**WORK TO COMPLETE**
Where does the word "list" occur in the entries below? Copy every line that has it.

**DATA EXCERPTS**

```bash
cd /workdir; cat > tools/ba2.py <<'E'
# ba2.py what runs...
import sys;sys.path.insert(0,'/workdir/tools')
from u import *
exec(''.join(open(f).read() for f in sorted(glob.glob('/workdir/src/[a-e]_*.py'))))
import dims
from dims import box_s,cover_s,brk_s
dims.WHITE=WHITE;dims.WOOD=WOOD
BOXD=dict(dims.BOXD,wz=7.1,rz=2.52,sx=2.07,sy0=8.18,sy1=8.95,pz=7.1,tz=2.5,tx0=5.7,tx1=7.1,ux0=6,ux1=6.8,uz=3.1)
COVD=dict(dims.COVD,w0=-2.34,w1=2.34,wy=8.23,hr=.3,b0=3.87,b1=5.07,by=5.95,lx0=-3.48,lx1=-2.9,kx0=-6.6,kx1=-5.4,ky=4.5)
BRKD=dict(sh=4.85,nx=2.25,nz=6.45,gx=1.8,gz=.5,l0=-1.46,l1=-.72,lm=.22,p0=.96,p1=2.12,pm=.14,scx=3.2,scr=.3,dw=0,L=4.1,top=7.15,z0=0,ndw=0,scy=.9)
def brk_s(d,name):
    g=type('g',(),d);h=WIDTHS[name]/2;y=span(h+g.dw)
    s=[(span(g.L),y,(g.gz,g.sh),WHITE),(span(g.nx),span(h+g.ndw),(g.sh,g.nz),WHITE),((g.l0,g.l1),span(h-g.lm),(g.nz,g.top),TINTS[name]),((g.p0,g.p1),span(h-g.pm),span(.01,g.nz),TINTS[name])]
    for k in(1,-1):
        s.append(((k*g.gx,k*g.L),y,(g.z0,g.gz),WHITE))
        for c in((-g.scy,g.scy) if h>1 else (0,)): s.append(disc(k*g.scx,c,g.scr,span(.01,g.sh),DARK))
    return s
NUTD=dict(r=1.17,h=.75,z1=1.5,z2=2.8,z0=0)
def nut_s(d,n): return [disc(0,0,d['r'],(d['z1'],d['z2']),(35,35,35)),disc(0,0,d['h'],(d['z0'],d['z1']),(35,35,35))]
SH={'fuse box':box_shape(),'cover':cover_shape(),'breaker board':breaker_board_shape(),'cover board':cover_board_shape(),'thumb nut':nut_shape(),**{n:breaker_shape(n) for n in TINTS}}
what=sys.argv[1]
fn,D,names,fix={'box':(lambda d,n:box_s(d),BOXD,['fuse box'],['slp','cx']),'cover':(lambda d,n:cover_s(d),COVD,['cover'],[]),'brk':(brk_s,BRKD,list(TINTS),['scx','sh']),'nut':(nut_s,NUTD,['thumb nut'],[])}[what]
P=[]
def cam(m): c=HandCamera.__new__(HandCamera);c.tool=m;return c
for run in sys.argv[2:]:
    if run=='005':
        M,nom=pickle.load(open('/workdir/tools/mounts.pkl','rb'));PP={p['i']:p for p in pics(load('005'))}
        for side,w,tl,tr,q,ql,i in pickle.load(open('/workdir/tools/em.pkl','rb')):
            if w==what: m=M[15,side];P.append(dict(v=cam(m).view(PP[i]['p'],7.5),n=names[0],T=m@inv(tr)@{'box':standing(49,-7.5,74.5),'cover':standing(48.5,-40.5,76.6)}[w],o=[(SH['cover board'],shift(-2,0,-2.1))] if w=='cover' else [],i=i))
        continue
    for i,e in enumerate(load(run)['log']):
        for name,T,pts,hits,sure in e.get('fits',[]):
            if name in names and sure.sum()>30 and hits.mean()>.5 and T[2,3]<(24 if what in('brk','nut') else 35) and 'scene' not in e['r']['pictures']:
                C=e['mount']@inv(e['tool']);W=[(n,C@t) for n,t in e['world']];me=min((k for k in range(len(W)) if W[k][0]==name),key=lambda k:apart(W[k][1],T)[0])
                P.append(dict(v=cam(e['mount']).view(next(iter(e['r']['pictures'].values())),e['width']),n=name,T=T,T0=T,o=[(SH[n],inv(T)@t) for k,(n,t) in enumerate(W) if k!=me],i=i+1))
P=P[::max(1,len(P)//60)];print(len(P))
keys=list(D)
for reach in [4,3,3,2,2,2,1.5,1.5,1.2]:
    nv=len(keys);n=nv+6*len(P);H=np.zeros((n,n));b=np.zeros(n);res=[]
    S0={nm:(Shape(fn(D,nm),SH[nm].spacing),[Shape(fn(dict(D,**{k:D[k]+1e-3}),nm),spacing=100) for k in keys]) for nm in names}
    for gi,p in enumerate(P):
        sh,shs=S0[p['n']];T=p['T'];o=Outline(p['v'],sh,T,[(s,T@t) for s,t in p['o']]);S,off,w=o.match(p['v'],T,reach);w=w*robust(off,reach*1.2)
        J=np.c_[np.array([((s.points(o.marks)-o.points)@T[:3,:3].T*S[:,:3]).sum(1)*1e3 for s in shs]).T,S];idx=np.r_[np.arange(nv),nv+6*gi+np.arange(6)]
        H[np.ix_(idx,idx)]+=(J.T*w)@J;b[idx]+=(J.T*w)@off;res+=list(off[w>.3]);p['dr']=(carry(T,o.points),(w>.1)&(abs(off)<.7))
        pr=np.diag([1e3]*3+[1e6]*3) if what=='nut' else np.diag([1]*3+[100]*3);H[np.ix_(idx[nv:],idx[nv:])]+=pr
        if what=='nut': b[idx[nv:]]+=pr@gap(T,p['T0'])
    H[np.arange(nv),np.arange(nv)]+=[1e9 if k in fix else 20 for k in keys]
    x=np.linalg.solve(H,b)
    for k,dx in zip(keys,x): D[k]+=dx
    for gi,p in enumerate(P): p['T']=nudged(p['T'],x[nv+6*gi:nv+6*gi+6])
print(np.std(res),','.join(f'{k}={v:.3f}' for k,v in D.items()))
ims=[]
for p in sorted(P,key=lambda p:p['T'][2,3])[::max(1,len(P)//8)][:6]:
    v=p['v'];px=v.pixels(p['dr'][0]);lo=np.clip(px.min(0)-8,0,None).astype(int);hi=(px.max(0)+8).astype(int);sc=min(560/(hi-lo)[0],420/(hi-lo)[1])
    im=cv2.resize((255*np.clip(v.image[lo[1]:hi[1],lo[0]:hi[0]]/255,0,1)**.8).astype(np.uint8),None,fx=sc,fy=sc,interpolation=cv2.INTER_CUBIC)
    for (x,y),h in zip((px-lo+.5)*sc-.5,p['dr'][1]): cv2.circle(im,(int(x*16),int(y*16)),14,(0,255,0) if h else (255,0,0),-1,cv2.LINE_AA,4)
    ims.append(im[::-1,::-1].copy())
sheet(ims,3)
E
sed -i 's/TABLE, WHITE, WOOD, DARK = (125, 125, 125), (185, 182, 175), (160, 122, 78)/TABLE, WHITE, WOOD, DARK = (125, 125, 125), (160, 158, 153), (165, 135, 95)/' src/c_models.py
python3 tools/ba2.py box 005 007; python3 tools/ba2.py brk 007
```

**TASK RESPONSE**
fn,D,names,fix={'box':(lambda d,n:box_s(d),BOXD,['fuse box'],['slp','cx']),'cover':(lambda d,n:cover_s(d),COVD,['cover'],[]),'brk':(brk_s,BRKD,list(TINTS),['scx','sh']),'nut':(nut_s,NUTD,['thumb nut'],[])}[what]
keys=list(D)
        H[np.ix_(idx,idx)]+=(J.T*w)@J;b[idx]+=(J.T*w)@off;res+=list(off[w>.3]);p['dr']=(carry(T,o.points),(w>.1)&(abs(off)<.7))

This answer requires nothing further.